The Company elected new directors (including independent directors) at the 2021 annual general meeting. At present, there are seven directors on the Board, four of which are independent directors, accounting for 57.14% of all directors. The Company places emphasis on gender equality in the composition of the Board of Directors. All seven directors on the current Board of Directors are male, and female seats are expected to be added to the Board for the next term.

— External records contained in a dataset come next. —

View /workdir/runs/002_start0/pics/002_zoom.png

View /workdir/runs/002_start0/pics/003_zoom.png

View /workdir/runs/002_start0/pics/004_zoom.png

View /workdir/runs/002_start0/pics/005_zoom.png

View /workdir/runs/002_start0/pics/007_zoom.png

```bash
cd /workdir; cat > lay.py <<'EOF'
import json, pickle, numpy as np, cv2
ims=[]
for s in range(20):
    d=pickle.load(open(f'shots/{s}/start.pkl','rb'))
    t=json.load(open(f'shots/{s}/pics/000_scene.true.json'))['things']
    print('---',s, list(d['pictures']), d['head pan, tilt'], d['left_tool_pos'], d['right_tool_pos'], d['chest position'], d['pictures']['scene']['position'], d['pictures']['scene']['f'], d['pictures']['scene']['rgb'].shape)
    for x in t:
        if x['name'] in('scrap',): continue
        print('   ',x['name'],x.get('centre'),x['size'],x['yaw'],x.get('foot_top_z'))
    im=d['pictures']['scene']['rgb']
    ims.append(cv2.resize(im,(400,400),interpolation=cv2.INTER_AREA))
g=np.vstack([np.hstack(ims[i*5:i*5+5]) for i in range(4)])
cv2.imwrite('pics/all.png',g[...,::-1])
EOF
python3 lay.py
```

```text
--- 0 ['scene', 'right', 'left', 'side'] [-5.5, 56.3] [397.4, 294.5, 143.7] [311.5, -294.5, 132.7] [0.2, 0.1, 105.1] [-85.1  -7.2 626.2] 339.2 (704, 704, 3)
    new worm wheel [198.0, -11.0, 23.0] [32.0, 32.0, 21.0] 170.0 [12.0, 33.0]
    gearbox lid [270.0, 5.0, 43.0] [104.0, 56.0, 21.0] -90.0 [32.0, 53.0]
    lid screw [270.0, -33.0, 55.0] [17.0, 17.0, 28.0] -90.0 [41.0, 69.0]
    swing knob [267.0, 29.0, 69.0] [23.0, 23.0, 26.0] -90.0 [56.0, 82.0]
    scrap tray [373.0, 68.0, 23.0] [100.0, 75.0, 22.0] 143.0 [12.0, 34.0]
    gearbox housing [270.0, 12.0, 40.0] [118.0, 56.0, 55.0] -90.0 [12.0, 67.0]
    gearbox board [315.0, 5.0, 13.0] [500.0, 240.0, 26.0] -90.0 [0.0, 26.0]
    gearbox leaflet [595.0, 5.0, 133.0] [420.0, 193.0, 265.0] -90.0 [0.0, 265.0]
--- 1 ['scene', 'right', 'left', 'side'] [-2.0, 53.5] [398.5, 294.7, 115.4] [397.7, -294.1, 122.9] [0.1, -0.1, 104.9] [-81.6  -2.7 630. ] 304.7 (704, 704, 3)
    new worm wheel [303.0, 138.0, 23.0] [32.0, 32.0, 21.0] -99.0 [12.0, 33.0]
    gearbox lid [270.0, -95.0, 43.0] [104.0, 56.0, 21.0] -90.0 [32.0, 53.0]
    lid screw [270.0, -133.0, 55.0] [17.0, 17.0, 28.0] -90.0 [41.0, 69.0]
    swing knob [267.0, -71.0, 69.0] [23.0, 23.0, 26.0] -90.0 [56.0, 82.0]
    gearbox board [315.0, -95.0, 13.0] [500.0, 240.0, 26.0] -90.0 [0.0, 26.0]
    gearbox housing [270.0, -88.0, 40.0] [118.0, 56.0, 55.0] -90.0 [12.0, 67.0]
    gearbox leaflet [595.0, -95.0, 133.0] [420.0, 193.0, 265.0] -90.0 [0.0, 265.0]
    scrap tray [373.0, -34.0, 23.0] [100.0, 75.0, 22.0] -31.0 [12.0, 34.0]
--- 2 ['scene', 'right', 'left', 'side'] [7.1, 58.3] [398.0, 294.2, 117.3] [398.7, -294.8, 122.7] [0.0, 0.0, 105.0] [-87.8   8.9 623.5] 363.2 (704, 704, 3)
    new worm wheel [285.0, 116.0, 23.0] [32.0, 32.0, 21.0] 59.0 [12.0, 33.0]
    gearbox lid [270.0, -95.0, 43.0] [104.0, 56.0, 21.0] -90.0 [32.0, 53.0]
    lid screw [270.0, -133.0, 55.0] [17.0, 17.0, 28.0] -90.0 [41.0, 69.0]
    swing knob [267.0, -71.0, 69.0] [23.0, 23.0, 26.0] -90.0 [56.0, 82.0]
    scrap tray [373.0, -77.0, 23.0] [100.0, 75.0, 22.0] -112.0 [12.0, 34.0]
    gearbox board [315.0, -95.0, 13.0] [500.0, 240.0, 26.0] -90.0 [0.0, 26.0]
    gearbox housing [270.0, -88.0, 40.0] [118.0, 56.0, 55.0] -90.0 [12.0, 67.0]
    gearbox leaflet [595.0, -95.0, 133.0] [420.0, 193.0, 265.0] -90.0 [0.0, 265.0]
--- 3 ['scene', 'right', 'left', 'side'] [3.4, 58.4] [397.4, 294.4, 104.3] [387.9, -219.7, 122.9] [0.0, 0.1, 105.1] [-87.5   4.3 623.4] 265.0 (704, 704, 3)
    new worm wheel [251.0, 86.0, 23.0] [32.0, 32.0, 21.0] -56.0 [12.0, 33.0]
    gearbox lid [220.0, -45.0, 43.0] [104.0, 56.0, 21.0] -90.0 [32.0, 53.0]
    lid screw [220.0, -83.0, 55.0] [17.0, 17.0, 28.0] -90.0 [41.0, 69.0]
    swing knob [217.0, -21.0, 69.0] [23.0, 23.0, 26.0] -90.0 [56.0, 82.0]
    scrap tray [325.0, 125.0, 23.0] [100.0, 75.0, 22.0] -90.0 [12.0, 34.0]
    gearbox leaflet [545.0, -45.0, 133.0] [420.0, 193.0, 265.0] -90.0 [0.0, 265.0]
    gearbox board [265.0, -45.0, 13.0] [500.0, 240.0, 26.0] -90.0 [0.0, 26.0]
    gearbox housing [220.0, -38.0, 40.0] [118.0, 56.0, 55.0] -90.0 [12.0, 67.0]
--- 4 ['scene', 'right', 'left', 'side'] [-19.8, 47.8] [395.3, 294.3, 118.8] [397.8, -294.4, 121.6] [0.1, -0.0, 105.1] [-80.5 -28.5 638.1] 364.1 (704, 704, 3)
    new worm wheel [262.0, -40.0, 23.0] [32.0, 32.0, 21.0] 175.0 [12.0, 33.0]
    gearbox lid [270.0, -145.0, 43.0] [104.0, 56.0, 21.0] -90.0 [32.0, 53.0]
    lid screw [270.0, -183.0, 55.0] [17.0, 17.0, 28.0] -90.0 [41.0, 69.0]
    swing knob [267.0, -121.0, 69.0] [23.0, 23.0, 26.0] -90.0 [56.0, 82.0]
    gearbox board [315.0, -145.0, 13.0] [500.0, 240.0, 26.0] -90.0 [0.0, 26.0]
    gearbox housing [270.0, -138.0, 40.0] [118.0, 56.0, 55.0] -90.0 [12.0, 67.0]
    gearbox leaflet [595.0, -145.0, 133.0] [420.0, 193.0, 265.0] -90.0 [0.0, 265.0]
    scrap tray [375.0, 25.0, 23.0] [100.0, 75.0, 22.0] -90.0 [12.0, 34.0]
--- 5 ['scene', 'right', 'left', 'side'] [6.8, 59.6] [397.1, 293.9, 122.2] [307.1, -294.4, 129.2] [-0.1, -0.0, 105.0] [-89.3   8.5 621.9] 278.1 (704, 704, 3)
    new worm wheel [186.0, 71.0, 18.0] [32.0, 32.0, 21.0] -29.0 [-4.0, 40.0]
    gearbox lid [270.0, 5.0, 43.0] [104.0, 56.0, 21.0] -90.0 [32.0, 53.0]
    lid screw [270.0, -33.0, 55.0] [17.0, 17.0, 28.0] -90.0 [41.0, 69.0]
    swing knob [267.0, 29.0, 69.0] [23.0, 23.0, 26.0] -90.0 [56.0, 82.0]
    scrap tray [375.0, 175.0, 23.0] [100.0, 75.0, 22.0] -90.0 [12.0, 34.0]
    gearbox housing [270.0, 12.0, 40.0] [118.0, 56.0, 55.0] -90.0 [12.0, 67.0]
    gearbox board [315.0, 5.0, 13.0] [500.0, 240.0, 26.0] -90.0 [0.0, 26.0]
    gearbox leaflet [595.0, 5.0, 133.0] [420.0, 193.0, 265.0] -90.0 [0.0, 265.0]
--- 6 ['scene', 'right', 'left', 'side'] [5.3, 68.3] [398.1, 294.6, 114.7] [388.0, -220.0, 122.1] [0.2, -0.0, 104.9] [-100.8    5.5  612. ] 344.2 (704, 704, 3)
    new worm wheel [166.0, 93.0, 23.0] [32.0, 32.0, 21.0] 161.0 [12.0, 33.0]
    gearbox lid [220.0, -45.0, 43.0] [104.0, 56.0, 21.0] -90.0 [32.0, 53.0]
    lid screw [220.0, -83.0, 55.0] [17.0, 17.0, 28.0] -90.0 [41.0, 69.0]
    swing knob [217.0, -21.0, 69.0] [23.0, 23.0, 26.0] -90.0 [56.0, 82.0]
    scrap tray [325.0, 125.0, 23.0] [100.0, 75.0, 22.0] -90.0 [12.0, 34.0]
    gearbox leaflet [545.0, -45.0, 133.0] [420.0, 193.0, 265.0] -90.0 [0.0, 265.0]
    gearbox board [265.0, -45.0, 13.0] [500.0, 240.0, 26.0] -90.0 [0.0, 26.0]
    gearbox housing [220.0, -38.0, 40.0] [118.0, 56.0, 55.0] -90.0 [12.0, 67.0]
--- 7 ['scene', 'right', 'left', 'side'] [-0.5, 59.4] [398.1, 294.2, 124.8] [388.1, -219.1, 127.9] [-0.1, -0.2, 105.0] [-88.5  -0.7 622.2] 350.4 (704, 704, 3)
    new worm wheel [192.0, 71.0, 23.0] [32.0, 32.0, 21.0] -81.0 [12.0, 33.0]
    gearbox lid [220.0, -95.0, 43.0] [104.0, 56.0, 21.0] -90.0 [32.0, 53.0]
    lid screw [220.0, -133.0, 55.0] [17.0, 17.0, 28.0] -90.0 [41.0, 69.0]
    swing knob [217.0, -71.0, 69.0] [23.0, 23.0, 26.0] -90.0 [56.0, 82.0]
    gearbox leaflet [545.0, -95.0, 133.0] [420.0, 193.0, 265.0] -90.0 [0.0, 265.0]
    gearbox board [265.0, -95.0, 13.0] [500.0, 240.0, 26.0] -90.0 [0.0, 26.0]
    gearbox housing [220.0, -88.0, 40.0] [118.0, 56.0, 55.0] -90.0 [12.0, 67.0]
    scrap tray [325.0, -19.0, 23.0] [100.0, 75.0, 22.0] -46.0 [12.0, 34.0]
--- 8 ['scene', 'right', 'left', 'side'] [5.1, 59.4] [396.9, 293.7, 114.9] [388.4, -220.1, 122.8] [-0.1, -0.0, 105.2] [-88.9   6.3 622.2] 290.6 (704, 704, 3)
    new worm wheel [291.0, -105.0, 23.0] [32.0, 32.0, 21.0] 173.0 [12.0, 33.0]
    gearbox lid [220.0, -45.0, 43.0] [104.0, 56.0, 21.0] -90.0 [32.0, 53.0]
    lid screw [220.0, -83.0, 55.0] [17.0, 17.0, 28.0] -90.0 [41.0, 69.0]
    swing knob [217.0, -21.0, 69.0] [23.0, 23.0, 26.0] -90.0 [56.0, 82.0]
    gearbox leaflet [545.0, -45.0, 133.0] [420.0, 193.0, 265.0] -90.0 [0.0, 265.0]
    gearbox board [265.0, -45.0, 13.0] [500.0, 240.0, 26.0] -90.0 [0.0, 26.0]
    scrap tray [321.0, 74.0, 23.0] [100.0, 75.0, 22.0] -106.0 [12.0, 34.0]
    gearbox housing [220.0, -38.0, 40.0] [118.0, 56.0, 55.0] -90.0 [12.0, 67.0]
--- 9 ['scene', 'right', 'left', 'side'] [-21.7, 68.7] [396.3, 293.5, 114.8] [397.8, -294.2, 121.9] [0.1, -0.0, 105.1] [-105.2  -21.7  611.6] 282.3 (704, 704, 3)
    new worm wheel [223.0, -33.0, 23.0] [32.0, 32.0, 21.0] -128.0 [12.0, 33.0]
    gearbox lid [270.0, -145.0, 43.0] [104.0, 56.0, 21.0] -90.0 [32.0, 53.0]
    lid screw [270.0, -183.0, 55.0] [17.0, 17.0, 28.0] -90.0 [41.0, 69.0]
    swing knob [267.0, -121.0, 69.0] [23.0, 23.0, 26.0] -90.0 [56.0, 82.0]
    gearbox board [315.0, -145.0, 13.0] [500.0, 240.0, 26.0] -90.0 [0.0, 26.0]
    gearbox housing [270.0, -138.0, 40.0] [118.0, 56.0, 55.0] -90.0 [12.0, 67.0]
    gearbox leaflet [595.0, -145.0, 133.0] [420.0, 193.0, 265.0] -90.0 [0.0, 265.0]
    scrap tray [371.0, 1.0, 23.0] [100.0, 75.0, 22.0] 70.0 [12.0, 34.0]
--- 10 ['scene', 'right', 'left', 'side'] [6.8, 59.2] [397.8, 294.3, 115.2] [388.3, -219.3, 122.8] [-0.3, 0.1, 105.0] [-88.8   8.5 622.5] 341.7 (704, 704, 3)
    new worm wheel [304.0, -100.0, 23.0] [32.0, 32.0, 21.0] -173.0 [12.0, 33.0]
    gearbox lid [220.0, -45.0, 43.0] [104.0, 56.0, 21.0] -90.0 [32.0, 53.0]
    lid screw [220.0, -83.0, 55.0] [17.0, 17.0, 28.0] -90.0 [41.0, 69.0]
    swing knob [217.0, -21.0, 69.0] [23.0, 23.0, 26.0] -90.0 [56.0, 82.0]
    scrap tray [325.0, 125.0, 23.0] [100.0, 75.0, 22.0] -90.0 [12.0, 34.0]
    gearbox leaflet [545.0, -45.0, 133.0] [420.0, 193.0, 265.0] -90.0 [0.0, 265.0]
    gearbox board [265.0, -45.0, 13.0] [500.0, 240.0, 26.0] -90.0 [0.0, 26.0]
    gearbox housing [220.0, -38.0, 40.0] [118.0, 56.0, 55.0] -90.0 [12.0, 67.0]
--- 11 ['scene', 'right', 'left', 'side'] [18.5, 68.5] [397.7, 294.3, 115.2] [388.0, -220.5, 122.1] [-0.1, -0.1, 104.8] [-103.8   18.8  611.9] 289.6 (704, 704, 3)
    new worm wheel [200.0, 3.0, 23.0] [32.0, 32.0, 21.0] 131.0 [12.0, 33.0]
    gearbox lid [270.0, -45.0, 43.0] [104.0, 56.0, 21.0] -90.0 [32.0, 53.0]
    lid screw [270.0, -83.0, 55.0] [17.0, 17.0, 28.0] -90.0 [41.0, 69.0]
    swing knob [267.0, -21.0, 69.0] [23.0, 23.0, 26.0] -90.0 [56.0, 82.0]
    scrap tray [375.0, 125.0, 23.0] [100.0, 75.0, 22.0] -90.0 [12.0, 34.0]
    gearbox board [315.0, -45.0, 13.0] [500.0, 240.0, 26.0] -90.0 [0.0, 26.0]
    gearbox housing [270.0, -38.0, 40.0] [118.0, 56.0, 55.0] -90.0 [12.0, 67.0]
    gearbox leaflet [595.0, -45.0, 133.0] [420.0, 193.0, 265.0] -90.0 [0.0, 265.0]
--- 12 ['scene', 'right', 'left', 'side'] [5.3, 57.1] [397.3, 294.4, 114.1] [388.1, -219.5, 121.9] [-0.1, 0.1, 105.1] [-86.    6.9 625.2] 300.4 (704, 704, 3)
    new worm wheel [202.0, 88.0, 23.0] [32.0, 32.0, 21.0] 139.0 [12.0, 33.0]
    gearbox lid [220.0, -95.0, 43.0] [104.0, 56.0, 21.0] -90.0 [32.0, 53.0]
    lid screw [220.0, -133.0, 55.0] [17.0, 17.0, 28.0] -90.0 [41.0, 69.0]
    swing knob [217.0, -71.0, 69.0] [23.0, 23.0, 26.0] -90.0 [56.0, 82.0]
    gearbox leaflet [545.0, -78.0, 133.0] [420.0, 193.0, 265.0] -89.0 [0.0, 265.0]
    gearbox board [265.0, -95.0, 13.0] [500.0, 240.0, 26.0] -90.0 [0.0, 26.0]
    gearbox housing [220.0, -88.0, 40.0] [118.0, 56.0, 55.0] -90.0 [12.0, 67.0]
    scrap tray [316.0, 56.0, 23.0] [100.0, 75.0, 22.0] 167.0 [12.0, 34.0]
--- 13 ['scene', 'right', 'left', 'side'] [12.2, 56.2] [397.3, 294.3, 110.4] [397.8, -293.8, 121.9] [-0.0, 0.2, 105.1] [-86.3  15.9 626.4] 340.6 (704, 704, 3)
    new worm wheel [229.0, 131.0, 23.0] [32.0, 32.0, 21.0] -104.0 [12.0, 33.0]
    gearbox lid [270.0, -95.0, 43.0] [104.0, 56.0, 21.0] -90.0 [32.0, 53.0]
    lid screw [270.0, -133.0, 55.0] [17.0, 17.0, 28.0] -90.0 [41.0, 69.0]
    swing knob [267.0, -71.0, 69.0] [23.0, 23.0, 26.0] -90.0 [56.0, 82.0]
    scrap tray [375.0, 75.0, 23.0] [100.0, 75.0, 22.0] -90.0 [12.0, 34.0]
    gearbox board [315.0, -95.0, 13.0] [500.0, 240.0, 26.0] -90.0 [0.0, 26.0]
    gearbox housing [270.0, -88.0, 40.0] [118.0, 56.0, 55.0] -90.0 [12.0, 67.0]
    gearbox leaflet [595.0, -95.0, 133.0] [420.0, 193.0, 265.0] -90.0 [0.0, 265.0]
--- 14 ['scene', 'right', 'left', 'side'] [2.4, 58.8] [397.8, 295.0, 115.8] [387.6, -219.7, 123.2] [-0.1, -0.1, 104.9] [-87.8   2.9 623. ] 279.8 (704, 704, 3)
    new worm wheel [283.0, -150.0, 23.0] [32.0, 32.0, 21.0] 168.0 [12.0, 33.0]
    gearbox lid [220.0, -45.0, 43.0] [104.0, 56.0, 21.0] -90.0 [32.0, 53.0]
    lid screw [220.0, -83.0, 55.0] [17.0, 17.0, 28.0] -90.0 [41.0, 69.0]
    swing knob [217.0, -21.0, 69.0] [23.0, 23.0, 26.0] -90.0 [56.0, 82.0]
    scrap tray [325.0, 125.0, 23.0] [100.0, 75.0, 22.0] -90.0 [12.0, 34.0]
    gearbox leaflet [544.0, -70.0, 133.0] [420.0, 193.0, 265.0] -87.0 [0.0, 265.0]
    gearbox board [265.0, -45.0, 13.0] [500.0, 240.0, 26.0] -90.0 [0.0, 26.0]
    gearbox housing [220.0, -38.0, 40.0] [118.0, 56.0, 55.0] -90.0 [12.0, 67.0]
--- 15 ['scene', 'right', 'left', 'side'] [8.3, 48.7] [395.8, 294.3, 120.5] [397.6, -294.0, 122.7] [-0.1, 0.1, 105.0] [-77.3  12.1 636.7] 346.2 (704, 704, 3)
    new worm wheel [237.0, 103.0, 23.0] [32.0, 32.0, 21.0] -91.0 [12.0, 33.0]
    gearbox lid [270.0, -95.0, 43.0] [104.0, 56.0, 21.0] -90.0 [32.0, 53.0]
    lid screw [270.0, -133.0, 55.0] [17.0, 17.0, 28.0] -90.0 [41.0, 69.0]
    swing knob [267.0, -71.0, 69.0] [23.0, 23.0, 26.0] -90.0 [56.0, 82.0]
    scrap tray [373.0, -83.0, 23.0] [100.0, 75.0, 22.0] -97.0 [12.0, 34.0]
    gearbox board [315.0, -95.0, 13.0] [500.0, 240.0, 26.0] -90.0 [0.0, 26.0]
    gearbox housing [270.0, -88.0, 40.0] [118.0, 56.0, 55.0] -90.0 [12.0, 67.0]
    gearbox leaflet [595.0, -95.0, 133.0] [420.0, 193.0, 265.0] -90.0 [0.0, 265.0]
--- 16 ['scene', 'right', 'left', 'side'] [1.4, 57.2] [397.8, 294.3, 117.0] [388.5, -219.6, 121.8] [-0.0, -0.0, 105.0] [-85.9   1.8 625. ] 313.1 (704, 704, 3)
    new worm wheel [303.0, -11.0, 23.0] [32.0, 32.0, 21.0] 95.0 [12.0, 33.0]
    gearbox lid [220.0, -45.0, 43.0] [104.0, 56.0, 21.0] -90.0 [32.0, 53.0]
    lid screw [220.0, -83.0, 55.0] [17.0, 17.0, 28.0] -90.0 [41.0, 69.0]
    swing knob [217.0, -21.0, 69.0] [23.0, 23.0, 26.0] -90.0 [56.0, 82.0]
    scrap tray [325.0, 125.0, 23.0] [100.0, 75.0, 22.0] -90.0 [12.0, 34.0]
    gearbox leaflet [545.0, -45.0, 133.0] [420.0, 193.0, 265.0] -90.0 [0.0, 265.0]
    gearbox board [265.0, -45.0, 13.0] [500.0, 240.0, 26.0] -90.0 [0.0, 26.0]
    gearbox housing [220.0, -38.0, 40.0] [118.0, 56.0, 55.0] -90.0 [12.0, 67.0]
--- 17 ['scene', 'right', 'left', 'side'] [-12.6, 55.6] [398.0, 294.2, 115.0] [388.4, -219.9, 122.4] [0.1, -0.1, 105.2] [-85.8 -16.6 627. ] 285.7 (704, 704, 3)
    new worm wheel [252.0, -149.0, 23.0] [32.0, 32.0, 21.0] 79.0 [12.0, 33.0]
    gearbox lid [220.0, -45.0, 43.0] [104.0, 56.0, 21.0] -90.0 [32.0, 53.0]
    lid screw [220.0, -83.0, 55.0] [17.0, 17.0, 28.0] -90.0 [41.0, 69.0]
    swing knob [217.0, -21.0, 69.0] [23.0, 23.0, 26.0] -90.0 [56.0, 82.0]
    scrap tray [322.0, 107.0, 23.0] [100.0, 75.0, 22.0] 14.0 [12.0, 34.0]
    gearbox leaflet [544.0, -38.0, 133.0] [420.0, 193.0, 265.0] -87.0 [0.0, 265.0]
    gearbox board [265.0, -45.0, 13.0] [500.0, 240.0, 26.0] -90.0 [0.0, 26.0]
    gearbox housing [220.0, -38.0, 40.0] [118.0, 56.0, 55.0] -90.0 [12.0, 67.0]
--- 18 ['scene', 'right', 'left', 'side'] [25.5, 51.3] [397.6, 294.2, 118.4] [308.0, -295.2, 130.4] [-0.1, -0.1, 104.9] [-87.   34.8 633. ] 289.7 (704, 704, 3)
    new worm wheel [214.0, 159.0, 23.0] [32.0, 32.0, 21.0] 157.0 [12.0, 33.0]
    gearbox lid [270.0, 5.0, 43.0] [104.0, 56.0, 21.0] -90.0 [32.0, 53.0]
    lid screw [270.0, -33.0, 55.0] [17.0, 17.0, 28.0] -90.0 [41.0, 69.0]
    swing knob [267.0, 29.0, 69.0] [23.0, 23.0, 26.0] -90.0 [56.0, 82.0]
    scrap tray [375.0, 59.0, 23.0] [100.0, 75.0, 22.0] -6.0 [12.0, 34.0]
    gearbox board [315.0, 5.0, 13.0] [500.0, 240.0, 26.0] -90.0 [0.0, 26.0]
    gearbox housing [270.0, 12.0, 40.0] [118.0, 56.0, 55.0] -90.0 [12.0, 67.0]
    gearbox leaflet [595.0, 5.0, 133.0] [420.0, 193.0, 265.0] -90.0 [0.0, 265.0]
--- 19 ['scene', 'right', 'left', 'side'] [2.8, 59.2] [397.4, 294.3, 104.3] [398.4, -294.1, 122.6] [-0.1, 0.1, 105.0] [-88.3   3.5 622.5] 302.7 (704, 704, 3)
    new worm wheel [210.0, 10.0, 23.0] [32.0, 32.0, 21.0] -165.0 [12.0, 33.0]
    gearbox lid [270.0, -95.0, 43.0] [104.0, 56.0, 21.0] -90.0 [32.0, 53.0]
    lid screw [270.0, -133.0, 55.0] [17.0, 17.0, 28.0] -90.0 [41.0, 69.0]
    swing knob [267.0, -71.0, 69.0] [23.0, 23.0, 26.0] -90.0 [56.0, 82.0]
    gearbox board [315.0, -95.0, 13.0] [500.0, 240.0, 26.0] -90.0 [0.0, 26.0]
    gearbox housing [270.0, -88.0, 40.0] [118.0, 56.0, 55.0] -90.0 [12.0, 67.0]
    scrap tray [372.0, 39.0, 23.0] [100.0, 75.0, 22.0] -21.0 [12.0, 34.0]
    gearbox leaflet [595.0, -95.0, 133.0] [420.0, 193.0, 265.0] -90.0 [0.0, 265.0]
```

Results of the most recent annual board performance evaluation

 

According to our company’s “Self-Evaluation or Peer Evaluation of the Board of Directors”, an annual performance assessment is conducted based on the criteria and evaluation processes outlined in the procedures. This assessment encompasses the overall performance of the Board of Directors, individual board members, and functional committees.

 

Performance indicators

The measurement items of the performance evaluation of the company’s board of directors include the following five aspects:
  • Participation level in the management of the Company.
  • The decision-making quality of the Board.
  • Composition and structure of the Board of Directors.
  • Appointment of Director and continued education.
  • Internal control.
The measurement items of the performance evaluation of the board member performance (self-or peer-) include the following six aspects:
  • Mastery of the company objective and mission.
  • Understanding of directors’ duties.
  • Participation level in the management of the Company.
  • Engagement of internal relations and communication.
  • Directors’ professionalism and continued education.
  • Internal control.

The measurement items of the performance evaluation of the functional committees include the following five aspects:

  • Participation level in the management of the Company.
  • Comprehension of the responsibilities of the functional committee.
  • Enhancement of the decision-making quality of the functional committee.
  • Composition of functional committee and appointment of members.
  • Internal control.
The evaluation is conducted by the Finance Department through an internal questionnaire approach, comprising four sections related to the operation of the Board of Directors, director participation, the operations of the Remuneration Committee and the Audit Committee. This assessment includes evaluations by directors on the Board’s performance, self-assessment by directors regarding their own participation, and the company’s assessment of the functioning of the Audit Committee and Remuneration Committees.”

 

Performance results:

The performance evaluation of the board of directors in 2022 has been completed and the evaluation results already reported to the board of directors meeting and the Remuneration committee meeting on April 20, 2023.
The year 2022 board performance evaluation result was excellent including self-assessment results of the Board of Directors, Audit Committee, and Remuneration Committee. According to the evaluation results, the overall operation of the board of directors is still good.
In addition to the internal self-assessment conducted within the company, The company’s policy “Self-Evaluation or Peer Evaluation of the Board of Directors”, which clearly stipulates that the Company’s board performance evaluation shall be conducted by an external independent professional institution or a panel of external experts and scholars at least once every three years.. In 2020, the “Taiwan Institute of Ethical Business and Forensics” was appointed to perform the performance evaluation of the board of directors. For details, please refer to the following link:

 

In addition, the company has disclosed the “Self-Evaluation or Peer Evaluation of the Board of Directors” on the company website for inquiries.